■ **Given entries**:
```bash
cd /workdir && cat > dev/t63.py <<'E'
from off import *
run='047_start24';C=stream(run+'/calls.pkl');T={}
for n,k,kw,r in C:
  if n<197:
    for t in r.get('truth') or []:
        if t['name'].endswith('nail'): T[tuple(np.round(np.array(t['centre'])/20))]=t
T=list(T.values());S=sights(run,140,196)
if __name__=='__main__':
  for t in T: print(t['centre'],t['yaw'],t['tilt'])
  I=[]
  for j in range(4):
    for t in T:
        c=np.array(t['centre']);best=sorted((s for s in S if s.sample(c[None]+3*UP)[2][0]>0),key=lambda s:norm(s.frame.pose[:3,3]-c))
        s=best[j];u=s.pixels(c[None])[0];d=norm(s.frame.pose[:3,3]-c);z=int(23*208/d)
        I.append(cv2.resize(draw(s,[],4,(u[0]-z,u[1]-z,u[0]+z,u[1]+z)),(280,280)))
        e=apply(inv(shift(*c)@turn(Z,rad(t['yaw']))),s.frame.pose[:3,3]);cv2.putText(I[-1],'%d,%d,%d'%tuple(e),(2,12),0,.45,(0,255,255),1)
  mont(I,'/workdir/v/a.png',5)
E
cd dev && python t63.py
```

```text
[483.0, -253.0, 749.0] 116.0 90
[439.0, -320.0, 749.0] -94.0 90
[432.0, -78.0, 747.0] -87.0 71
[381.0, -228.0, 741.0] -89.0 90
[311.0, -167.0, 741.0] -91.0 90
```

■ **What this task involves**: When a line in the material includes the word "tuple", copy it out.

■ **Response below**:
        if t['name'].endswith('nail'): T[tuple(np.round(np.array(t['centre'])/20))]=t
        e=apply(inv(shift(*c)@turn(Z,rad(t['yaw']))),s.frame.pose[:3,3]);cv2.putText(I[-1],'%d,%d,%d'%tuple(e),(2,12),0,.45,(0,255,255),1)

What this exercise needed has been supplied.